September wasn't a good month for Google's Chrome browser, which saw a decline in user share; Microsoft's Edge, however, won over some converts.
Google's Chrome took a punch last month, falling a full percentage point in browser share, while Microsoft's Edge added a third as much to its bucket.
Meanwhile, Mozilla's Firefox effectively held steady.
According to data published Thursday by U.S. analytics vendor Net Applications, Chrome's September share tanked to 69.9%, falling back under the important psychological bar of 70% for the first time since May. The one-point decline was the largest since October 2019, when Chrome dumped 1.1 points.
September's decline meant that Chrome has fallen for two straight months, very uncharacteristic of the browser leader. Chrome last had a two-month downturn in November-December 2019. After that earlier loss, Chrome rebounded by adding four full percentage points over the following three quarters. In other words, while it may be tempting to see any sustained slide as evidence that Chrome has peaked, previous predictions along those lines have been proven wrong. Several times.
Computerworld's revised forecast — based on Chrome's 12-month average — stayed on the side of growth, with Chrome's browser pegged to reach 71% by June 2021 and 72% by January 2022. The latter, however, was three percentage points lower than last month's forecast (75% by January '22), illustrating the tenuous nature of Chrome's growth. As Chrome's total climbed, it became more difficult for it to erode rivals' shares, largely because what remained represented core users, those most dedicated to each browser. The sunshine soldiers of Firefox, for instance, were long gone over to the Chrome enemy. Those who have stuck with Mozilla are, by definition, the hardcore or perhaps just stubborn.
Edge and the battle of attrition
Microsoft's browsers in September recovered about a fifth of their massive losses of August, ending last month at a combined 12.7%, or up four-tenths of a percentage point.
The gain of September, along with the whacky 1.4-point increase of July and the 2.1-point decrease of August, put Edge and Internet Explorer (IE) at near where the browsers stood at the end of June, before the out-of-nowhere ups and downs began.
IE's share remained flat, more or less, while Edge's increased some three-tenths of a point. That's how Microsoft's browsers have behaved of late — since January of this year, in any case — with IE usually taking losses as Edge adds share. At the end of September, IE's accounted for 3.9% of all activity.
Edge, on the other hand, closed September at 8.8%, a record for the browser.
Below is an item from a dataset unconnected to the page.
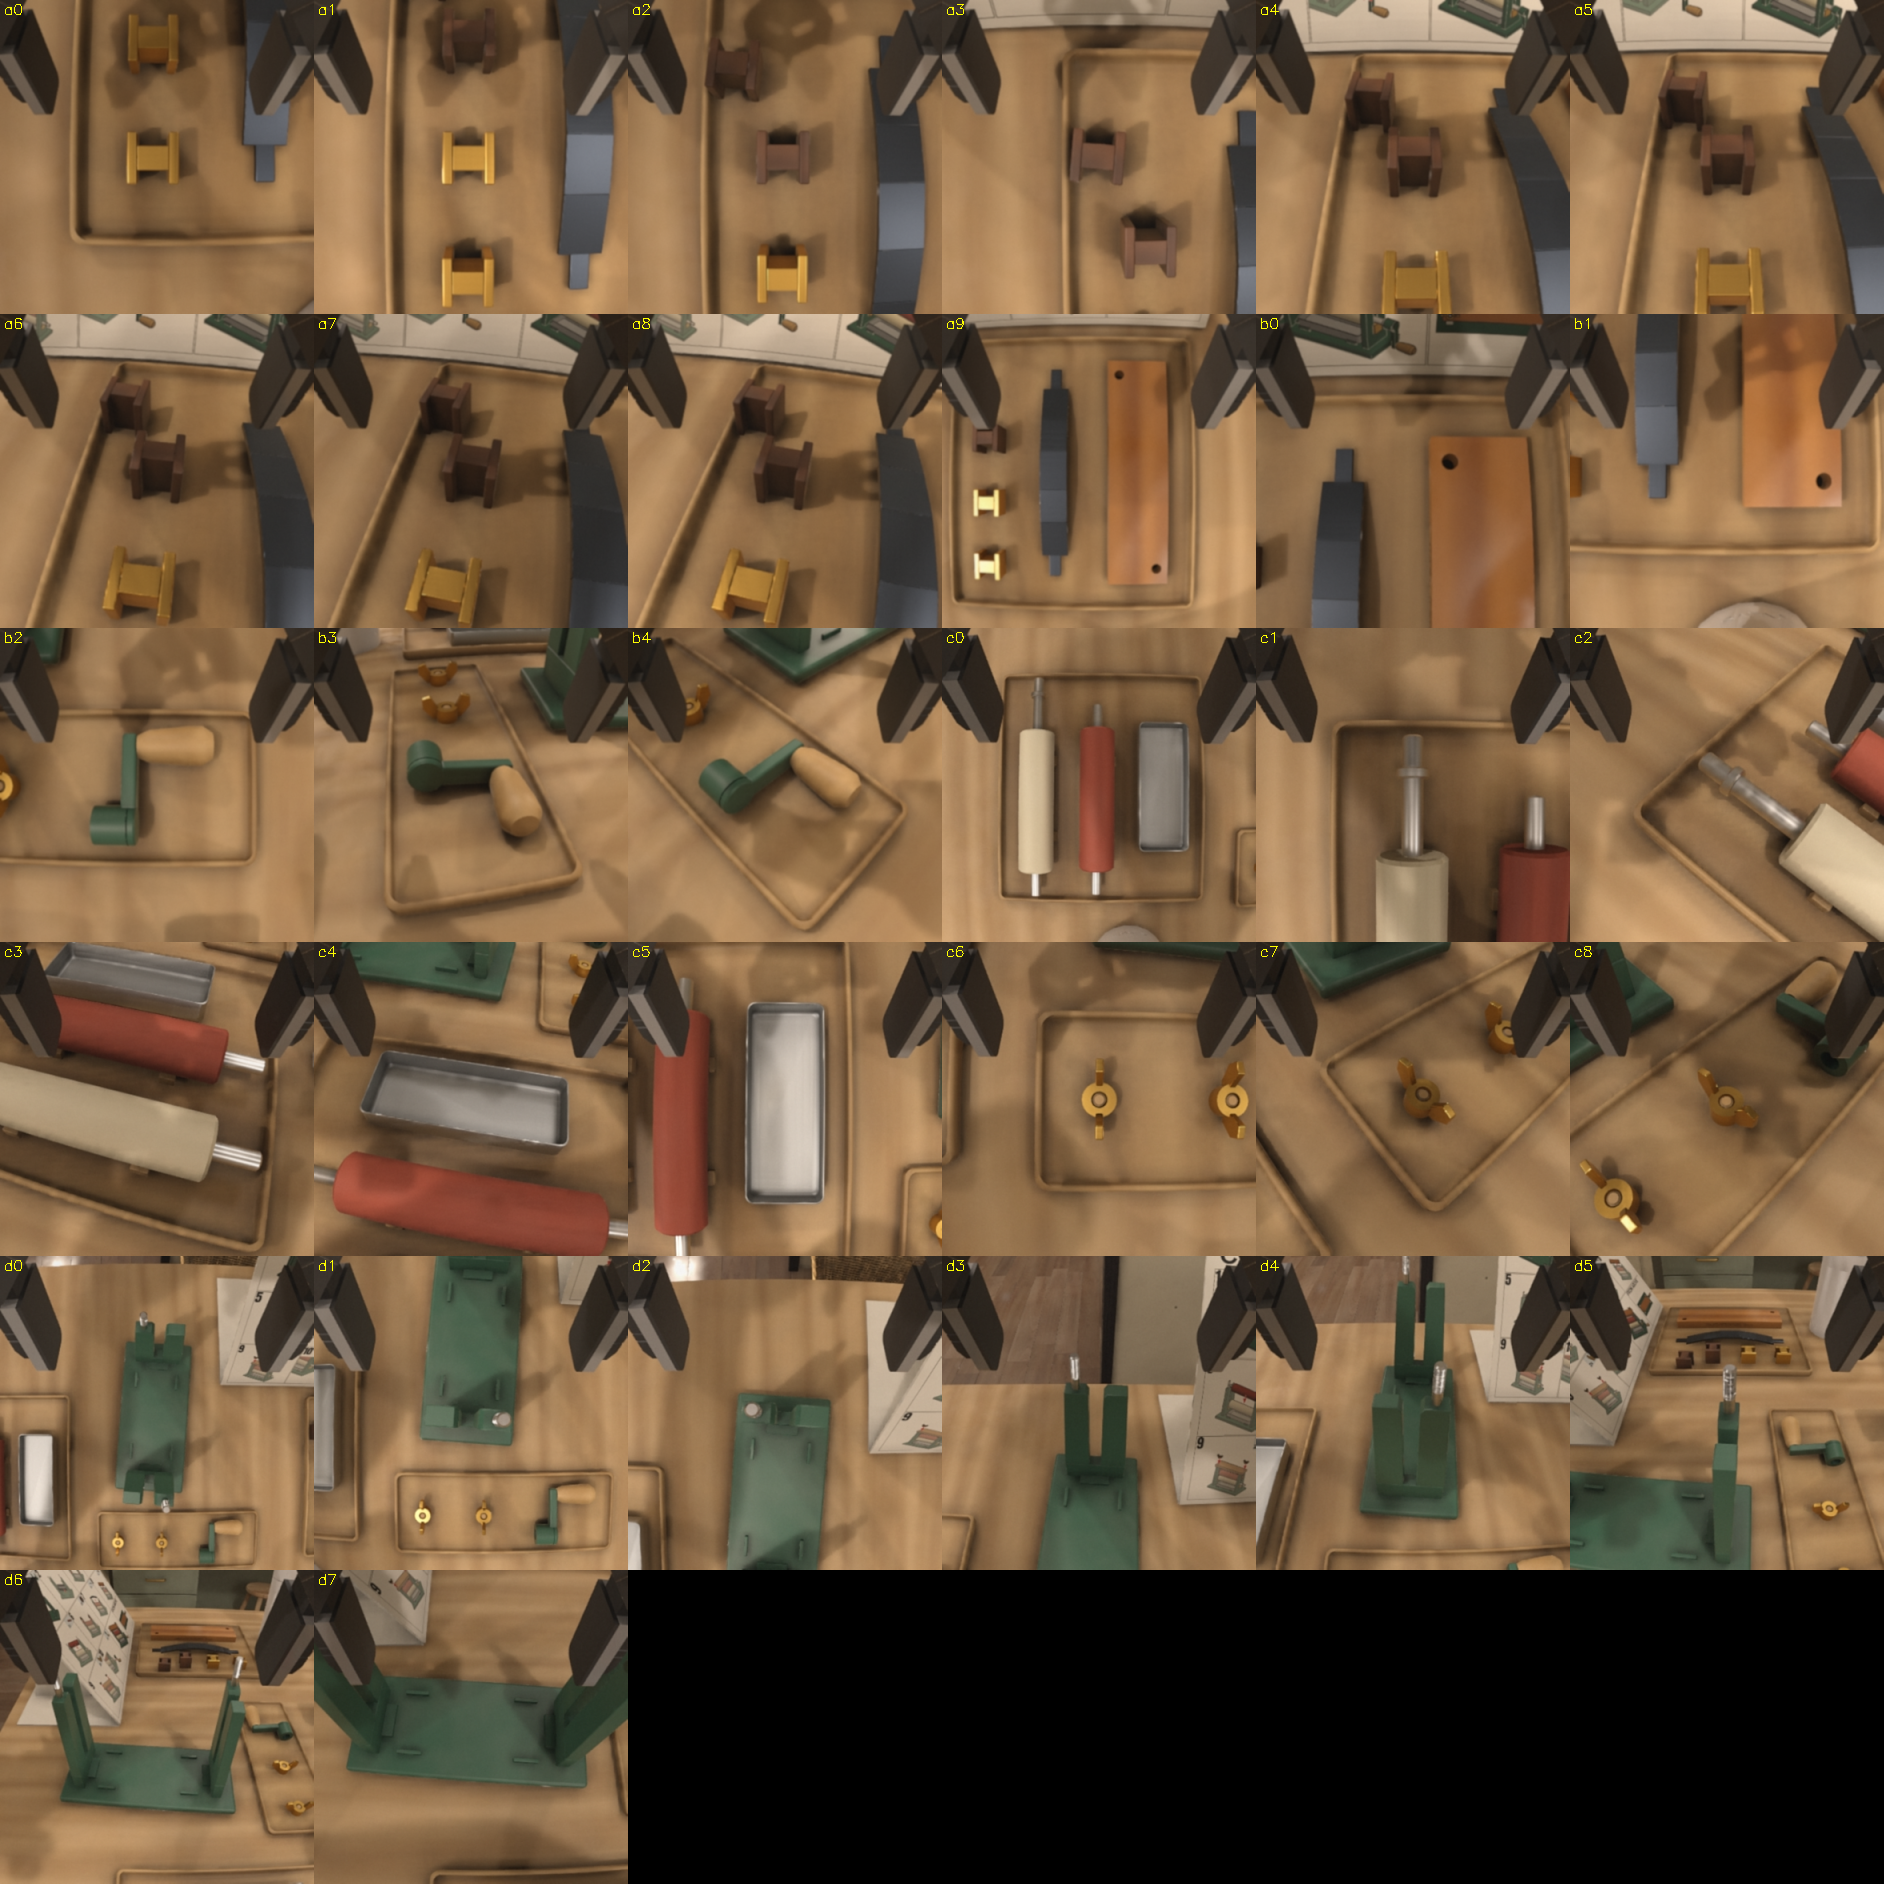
Since January, when Microsoft released a revamped Edge based on Google's Chromium project code, Edge has added more than 1.8 percentage points to its share. Over the past 12 months, Edge gained nearly 3 points.
At that pace (about a quarter of a point per month), Edge should sit at 9.6% at year's end, at 12.8% by this time in 2021, at 14%, give or take, at the end of next year.
Those numbers — assuming Edge stays on its growth path — will almost certainly come from Chrome. (There's not a lot of "fat" in any other browser's share to slice off, frankly.) Microsoft knows this, although it's not said as much in plain English, and has decided to compete with Chrome on the business front by emphasizing features and functionality important to enterprises.
Edge's next opportunity for a share bump will be when Microsoft releases Windows 10 20H2, the year's fall feature upgrade, which will come with Chromium Edge. What proportion of those who receive Edge will change to Edge is, of course, unknown.
Under any conceivable scenario, though, Microsoft has a hard road ahead in its attempt to replace Chrome with Edge. Chrome's current empire, for instance, wasn't built overnight. It took an extraordinary event — Microsoft's abandonment of several versions of IE long before they were to leave support — for Chrome to explode into first place during 2016. Absent a catastrophic move by Google, it seems unlikely that Edge can make inroads in any but an attritional, thus slow, manner.
How do you define victory for a browser like Firefox?
Firefox earned a very small increase — less than one-tenth of a percentage point — to finish September at 7.2%, the second-lowest share since it first pushed towards double digits 15 years ago.
Mozilla's troubles, financial and more, have been spelled out often enough that its users likely know they are on a troubled ship. Thus, any month where there are not only no passengers fighting for a spot in a lifeboat, but where some actually climbed the rails back onto the vessel, has to count as a win for the open-source company. September was that.
Even so, the forecast is far from sunny, as Firefox remained on a losing trend. Mozilla's browser will, by its 12-month average, droop below 7% in November, under 6% by next July. That's a trajectory more like IE's, if comparisons must be made, than like Edge's.
Elsewhere in Net Applications' numbers, Apple's Safari stuck with 3.6%, slight movement upwards caused by rounding. Opera software's Opera did the same, staying at 1% in September.
Net Applications calculates share by detecting the agent strings of the browsers used to reach the websites of Net Applications' clients. The company counts visitor sessions to measure browser activity.